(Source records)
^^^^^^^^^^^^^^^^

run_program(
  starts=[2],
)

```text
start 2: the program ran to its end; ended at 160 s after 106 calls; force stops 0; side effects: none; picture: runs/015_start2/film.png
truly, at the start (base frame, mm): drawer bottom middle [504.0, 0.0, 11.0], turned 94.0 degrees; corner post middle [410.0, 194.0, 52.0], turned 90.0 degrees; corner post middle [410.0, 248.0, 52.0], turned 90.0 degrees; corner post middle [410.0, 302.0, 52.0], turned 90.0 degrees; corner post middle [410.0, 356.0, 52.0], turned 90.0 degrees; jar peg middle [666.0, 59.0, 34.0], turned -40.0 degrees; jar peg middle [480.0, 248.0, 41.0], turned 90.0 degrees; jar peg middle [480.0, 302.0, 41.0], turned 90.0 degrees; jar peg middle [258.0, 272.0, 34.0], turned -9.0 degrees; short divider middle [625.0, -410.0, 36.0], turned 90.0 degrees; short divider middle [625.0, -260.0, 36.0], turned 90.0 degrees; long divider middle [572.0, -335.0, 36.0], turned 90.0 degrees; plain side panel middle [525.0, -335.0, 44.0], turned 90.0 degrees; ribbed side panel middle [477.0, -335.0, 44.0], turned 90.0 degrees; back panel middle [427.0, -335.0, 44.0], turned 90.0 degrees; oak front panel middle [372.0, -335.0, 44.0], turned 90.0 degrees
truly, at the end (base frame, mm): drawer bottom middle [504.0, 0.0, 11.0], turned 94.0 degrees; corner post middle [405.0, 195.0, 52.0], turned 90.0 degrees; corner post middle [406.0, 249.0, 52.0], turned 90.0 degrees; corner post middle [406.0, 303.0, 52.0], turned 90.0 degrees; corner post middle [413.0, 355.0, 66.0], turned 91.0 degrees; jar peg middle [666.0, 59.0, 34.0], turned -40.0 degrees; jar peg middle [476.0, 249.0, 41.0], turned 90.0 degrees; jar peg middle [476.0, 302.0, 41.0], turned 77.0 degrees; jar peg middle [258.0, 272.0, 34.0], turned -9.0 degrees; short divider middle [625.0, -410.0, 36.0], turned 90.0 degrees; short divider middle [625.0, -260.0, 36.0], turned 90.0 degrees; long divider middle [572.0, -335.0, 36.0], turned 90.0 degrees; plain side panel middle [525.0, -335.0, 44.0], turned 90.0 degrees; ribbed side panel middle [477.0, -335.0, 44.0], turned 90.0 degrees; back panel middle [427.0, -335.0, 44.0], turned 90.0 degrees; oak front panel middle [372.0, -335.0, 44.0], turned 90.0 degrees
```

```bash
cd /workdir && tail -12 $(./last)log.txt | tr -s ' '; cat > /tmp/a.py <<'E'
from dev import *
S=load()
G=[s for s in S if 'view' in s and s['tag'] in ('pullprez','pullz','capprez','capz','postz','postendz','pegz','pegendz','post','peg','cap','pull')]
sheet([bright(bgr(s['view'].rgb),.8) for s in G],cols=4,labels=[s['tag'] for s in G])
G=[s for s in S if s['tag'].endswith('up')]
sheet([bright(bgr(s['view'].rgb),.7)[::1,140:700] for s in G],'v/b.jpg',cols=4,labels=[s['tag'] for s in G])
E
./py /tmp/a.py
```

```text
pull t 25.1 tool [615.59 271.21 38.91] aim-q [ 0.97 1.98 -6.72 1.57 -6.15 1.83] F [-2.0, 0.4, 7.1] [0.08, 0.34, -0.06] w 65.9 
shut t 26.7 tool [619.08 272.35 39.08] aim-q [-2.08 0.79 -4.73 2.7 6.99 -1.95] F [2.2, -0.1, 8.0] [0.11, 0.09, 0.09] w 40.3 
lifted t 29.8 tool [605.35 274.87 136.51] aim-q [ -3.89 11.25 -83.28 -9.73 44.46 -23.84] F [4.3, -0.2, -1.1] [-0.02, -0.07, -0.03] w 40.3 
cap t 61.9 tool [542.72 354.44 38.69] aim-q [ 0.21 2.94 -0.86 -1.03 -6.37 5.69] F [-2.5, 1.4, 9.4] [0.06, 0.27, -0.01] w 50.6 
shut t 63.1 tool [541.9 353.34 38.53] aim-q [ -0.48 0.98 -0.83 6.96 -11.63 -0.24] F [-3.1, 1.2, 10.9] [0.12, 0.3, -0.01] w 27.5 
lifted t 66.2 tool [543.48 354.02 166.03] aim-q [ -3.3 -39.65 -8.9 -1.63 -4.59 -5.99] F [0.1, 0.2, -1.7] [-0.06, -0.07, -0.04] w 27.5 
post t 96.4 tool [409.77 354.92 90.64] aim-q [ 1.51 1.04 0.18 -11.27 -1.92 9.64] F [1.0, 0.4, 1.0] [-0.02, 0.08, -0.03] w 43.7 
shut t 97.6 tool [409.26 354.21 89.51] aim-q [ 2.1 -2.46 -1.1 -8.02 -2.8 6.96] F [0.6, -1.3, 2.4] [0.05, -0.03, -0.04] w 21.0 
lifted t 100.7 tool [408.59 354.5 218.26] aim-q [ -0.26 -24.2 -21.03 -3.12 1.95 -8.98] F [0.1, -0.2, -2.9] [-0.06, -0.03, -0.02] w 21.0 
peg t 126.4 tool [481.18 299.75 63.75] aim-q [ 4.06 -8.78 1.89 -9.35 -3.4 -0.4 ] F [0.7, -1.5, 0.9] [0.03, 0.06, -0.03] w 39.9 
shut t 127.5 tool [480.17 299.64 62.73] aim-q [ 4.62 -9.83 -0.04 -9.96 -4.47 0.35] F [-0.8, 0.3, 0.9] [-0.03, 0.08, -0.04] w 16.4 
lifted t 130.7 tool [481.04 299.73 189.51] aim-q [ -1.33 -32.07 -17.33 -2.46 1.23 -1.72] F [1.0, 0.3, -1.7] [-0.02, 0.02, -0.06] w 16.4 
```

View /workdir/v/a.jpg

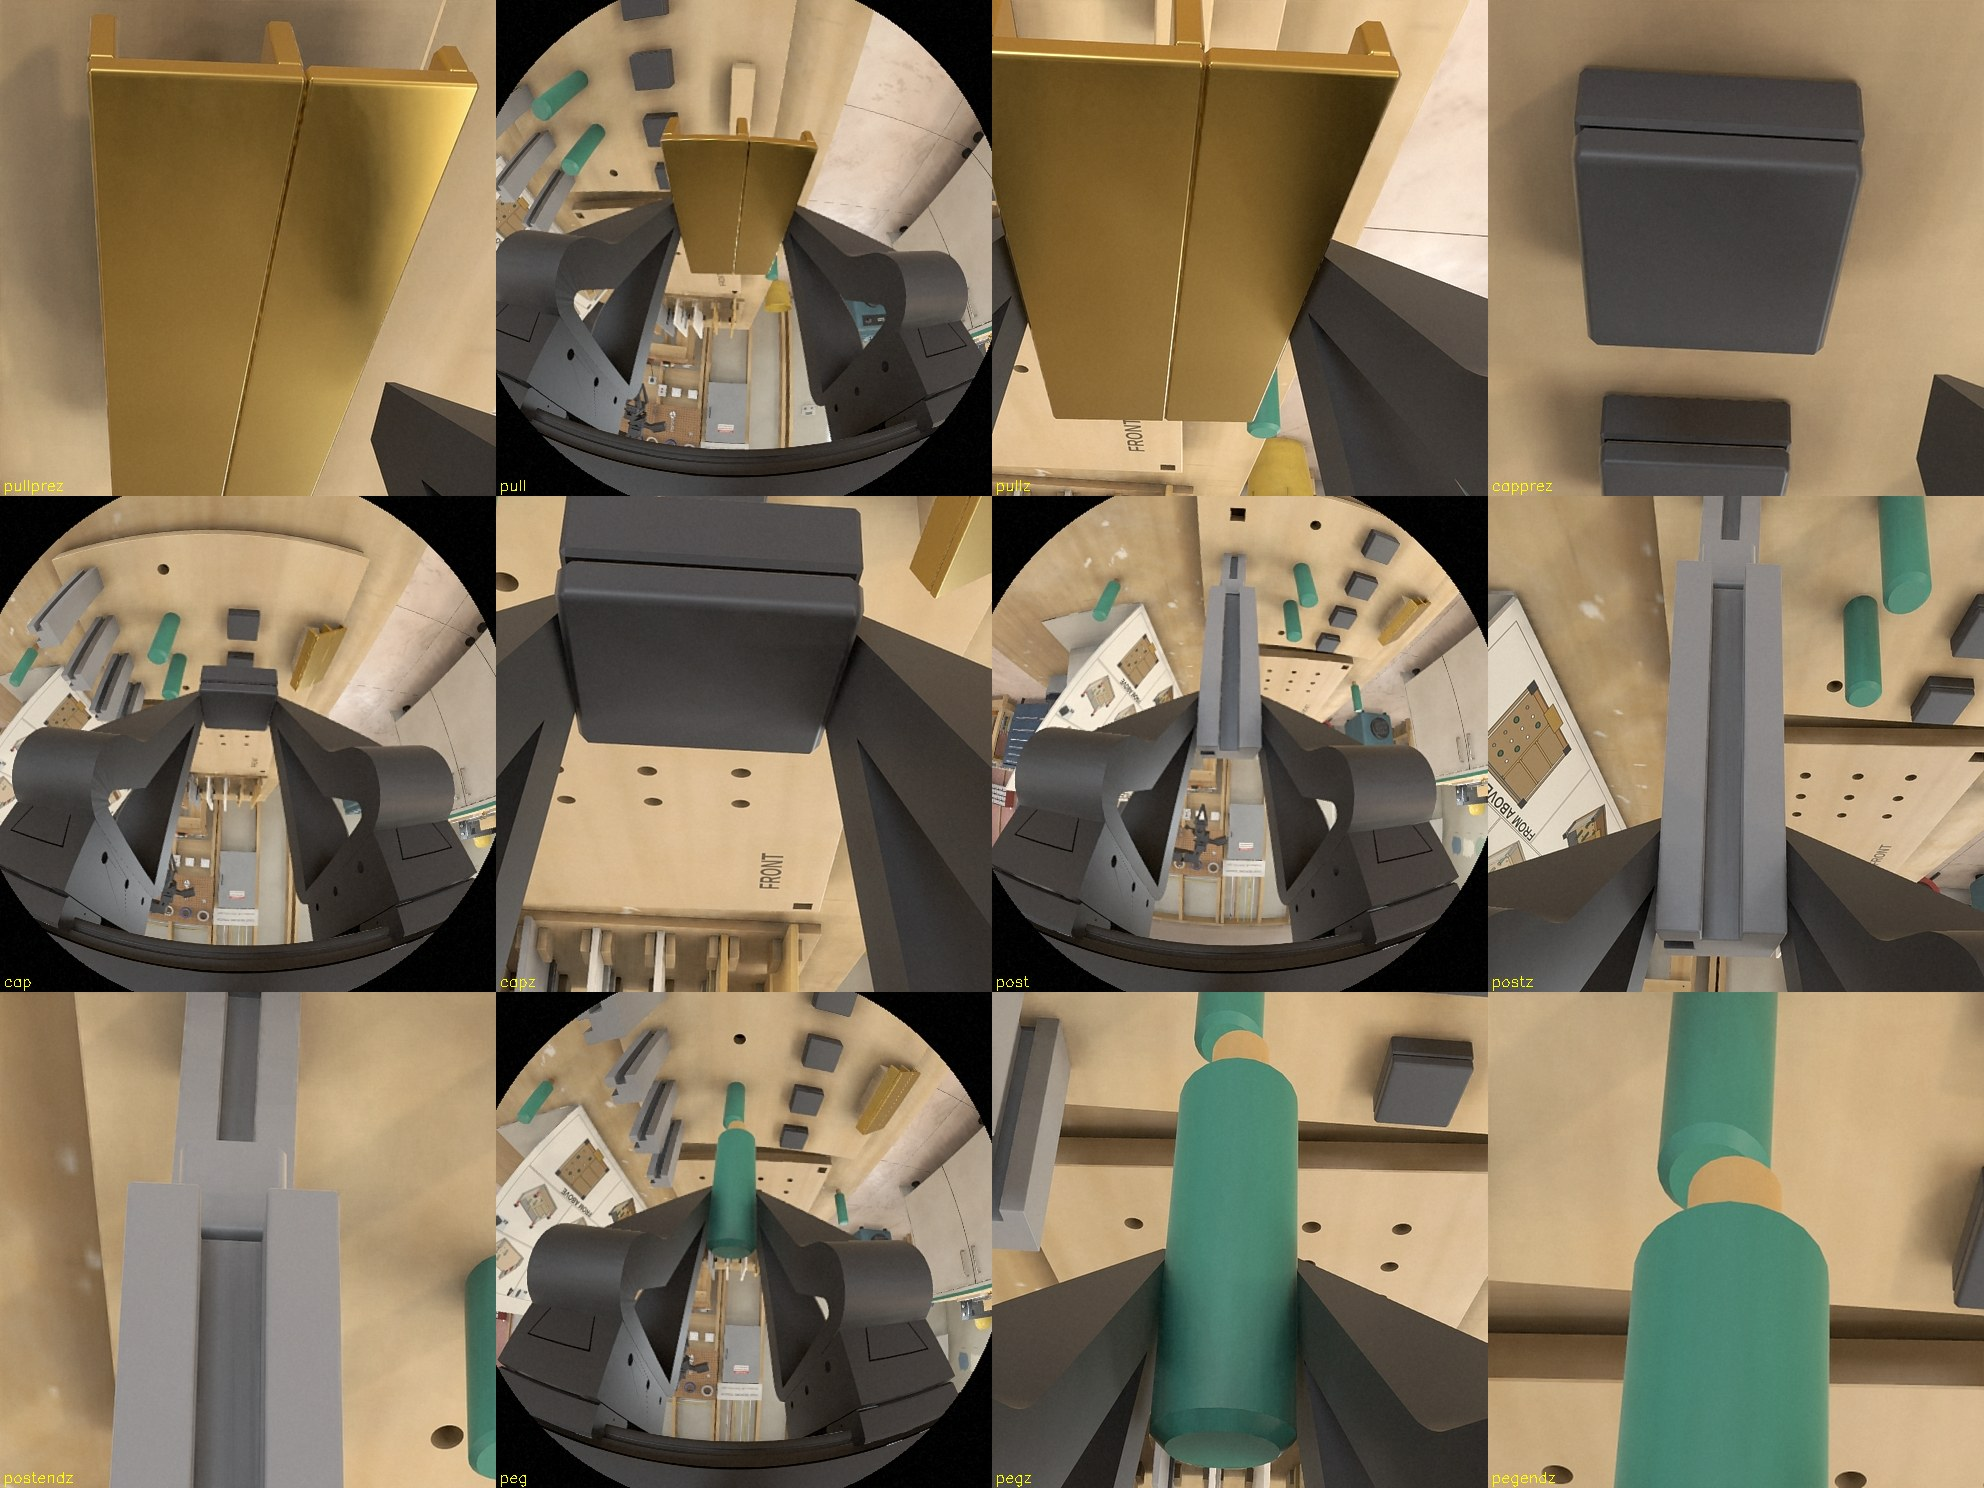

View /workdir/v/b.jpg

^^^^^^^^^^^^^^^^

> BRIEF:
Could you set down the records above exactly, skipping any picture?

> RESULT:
run_program(
  starts=[2],
)

```text
start 2: the program ran to its end; ended at 160 s after 106 calls; force stops 0; side effects: none; picture: runs/015_start2/film.png
truly, at the start (base frame, mm): drawer bottom middle [504.0, 0.0, 11.0], turned 94.0 degrees; corner post middle [410.0, 194.0, 52.0], turned 90.0 degrees; corner post middle [410.0, 248.0, 52.0], turned 90.0 degrees; corner post middle [410.0, 302.0, 52.0], turned 90.0 degrees; corner post middle [410.0, 356.0, 52.0], turned 90.0 degrees; jar peg middle [666.0, 59.0, 34.0], turned -40.0 degrees; jar peg middle [480.0, 248.0, 41.0], turned 90.0 degrees; jar peg middle [480.0, 302.0, 41.0], turned 90.0 degrees; jar peg middle [258.0, 272.0, 34.0], turned -9.0 degrees; short divider middle [625.0, -410.0, 36.0], turned 90.0 degrees; short divider middle [625.0, -260.0, 36.0], turned 90.0 degrees; long divider middle [572.0, -335.0, 36.0], turned 90.0 degrees; plain side panel middle [525.0, -335.0, 44.0], turned 90.0 degrees; ribbed side panel middle [477.0, -335.0, 44.0], turned 90.0 degrees; back panel middle [427.0, -335.0, 44.0], turned 90.0 degrees; oak front panel middle [372.0, -335.0, 44.0], turned 90.0 degrees
truly, at the end (base frame, mm): drawer bottom middle [504.0, 0.0, 11.0], turned 94.0 degrees; corner post middle [405.0, 195.0, 52.0], turned 90.0 degrees; corner post middle [406.0, 249.0, 52.0], turned 90.0 degrees; corner post middle [406.0, 303.0, 52.0], turned 90.0 degrees; corner post middle [413.0, 355.0, 66.0], turned 91.0 degrees; jar peg middle [666.0, 59.0, 34.0], turned -40.0 degrees; jar peg middle [476.0, 249.0, 41.0], turned 90.0 degrees; jar peg middle [476.0, 302.0, 41.0], turned 77.0 degrees; jar peg middle [258.0, 272.0, 34.0], turned -9.0 degrees; short divider middle [625.0, -410.0, 36.0], turned 90.0 degrees; short divider middle [625.0, -260.0, 36.0], turned 90.0 degrees; long divider middle [572.0, -335.0, 36.0], turned 90.0 degrees; plain side panel middle [525.0, -335.0, 44.0], turned 90.0 degrees; ribbed side panel middle [477.0, -335.0, 44.0], turned 90.0 degrees; back panel middle [427.0, -335.0, 44.0], turned 90.0 degrees; oak front panel middle [372.0, -335.0, 44.0], turned 90.0 degrees
```

```bash
cd /workdir && tail -12 $(./last)log.txt | tr -s ' '; cat > /tmp/a.py <<'E'
from dev import *
S=load()
G=[s for s in S if 'view' in s and s['tag'] in ('pullprez','pullz','capprez','capz','postz','postendz','pegz','pegendz','post','peg','cap','pull')]
sheet([bright(bgr(s['view'].rgb),.8) for s in G],cols=4,labels=[s['tag'] for s in G])
G=[s for s in S if s['tag'].endswith('up')]
sheet([bright(bgr(s['view'].rgb),.7)[::1,140:700] for s in G],'v/b.jpg',cols=4,labels=[s['tag'] for s in G])
E
./py /tmp/a.py
```

```text
pull t 25.1 tool [615.59 271.21 38.91] aim-q [ 0.97 1.98 -6.72 1.57 -6.15 1.83] F [-2.0, 0.4, 7.1] [0.08, 0.34, -0.06] w 65.9 
shut t 26.7 tool [619.08 272.35 39.08] aim-q [-2.08 0.79 -4.73 2.7 6.99 -1.95] F [2.2, -0.1, 8.0] [0.11, 0.09, 0.09] w 40.3 
lifted t 29.8 tool [605.35 274.87 136.51] aim-q [ -3.89 11.25 -83.28 -9.73 44.46 -23.84] F [4.3, -0.2, -1.1] [-0.02, -0.07, -0.03] w 40.3 
cap t 61.9 tool [542.72 354.44 38.69] aim-q [ 0.21 2.94 -0.86 -1.03 -6.37 5.69] F [-2.5, 1.4, 9.4] [0.06, 0.27, -0.01] w 50.6 
shut t 63.1 tool [541.9 353.34 38.53] aim-q [ -0.48 0.98 -0.83 6.96 -11.63 -0.24] F [-3.1, 1.2, 10.9] [0.12, 0.3, -0.01] w 27.5 
lifted t 66.2 tool [543.48 354.02 166.03] aim-q [ -3.3 -39.65 -8.9 -1.63 -4.59 -5.99] F [0.1, 0.2, -1.7] [-0.06, -0.07, -0.04] w 27.5 
post t 96.4 tool [409.77 354.92 90.64] aim-q [ 1.51 1.04 0.18 -11.27 -1.92 9.64] F [1.0, 0.4, 1.0] [-0.02, 0.08, -0.03] w 43.7 
shut t 97.6 tool [409.26 354.21 89.51] aim-q [ 2.1 -2.46 -1.1 -8.02 -2.8 6.96] F [0.6, -1.3, 2.4] [0.05, -0.03, -0.04] w 21.0 
lifted t 100.7 tool [408.59 354.5 218.26] aim-q [ -0.26 -24.2 -21.03 -3.12 1.95 -8.98] F [0.1, -0.2, -2.9] [-0.06, -0.03, -0.02] w 21.0 
peg t 126.4 tool [481.18 299.75 63.75] aim-q [ 4.06 -8.78 1.89 -9.35 -3.4 -0.4 ] F [0.7, -1.5, 0.9] [0.03, 0.06, -0.03] w 39.9 
shut t 127.5 tool [480.17 299.64 62.73] aim-q [ 4.62 -9.83 -0.04 -9.96 -4.47 0.35] F [-0.8, 0.3, 0.9] [-0.03, 0.08, -0.04] w 16.4 
lifted t 130.7 tool [481.04 299.73 189.51] aim-q [ -1.33 -32.07 -17.33 -2.46 1.23 -1.72] F [1.0, 0.3, -1.7] [-0.02, 0.02, -0.06] w 16.4 
```

View /workdir/v/a.jpg


View /workdir/v/b.jpg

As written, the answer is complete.